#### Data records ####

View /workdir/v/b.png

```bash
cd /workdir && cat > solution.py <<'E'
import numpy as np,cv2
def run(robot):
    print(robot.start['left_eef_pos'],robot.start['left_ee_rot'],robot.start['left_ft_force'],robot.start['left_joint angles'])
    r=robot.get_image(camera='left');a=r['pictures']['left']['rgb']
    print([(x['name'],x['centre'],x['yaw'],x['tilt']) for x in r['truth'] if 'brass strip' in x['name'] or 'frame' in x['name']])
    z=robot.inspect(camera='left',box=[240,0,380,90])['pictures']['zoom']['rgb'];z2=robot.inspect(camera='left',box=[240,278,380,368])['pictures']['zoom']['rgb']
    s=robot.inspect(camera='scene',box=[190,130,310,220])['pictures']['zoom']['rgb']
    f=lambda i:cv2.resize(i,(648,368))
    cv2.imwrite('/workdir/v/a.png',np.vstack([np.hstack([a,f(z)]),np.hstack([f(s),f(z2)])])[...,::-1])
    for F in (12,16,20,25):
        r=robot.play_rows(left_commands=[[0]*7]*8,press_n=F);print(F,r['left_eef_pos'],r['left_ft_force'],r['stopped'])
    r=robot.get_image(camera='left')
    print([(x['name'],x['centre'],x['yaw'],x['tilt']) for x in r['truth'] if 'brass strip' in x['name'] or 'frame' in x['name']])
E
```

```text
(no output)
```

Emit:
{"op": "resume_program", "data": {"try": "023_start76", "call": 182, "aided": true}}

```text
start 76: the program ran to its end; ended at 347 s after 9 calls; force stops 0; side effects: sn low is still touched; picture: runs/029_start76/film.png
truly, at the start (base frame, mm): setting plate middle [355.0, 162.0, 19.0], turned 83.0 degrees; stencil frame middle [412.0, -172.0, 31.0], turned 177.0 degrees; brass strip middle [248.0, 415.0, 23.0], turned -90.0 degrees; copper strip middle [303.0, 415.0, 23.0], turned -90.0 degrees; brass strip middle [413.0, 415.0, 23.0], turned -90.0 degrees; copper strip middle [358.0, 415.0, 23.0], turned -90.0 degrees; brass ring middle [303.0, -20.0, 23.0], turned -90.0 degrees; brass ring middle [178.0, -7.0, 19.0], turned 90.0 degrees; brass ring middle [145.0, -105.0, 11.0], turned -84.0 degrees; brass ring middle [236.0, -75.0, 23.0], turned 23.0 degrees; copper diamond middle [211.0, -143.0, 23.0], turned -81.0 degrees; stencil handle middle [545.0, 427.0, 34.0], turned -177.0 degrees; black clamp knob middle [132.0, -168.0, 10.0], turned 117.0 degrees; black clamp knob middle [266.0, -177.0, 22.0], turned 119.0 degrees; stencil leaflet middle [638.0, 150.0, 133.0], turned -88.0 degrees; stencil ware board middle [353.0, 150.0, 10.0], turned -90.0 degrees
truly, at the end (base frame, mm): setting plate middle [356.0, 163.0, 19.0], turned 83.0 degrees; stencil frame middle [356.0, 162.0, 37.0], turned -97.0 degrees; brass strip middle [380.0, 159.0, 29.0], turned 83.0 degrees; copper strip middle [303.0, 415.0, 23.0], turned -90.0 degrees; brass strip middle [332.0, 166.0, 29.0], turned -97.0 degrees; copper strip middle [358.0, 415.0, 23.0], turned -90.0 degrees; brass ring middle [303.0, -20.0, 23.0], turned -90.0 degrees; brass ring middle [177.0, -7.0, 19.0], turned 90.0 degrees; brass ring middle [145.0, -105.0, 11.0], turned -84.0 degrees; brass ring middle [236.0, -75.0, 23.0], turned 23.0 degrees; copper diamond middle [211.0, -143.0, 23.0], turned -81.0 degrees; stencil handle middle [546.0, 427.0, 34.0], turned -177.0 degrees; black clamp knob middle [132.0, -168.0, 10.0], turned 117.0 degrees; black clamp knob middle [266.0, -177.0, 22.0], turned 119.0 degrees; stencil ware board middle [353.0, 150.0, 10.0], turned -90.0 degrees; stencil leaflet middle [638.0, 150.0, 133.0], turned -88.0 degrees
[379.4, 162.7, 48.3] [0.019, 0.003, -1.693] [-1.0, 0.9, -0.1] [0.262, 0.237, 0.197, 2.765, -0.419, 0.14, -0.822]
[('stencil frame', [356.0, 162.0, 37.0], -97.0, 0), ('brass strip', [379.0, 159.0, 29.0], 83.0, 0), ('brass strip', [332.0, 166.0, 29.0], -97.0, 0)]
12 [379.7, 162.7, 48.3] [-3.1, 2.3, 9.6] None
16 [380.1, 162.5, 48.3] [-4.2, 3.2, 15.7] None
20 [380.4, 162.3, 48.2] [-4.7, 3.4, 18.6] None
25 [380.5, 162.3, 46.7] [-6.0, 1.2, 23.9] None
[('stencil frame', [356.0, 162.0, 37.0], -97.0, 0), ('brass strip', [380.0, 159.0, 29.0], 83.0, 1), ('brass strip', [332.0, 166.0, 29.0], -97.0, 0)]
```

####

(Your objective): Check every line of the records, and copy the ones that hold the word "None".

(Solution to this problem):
12 [379.7, 162.7, 48.3] [-3.1, 2.3, 9.6] None
16 [380.1, 162.5, 48.3] [-4.2, 3.2, 15.7] None
20 [380.4, 162.3, 48.2] [-4.7, 3.4, 18.6] None
25 [380.5, 162.3, 46.7] [-6.0, 1.2, 23.9] None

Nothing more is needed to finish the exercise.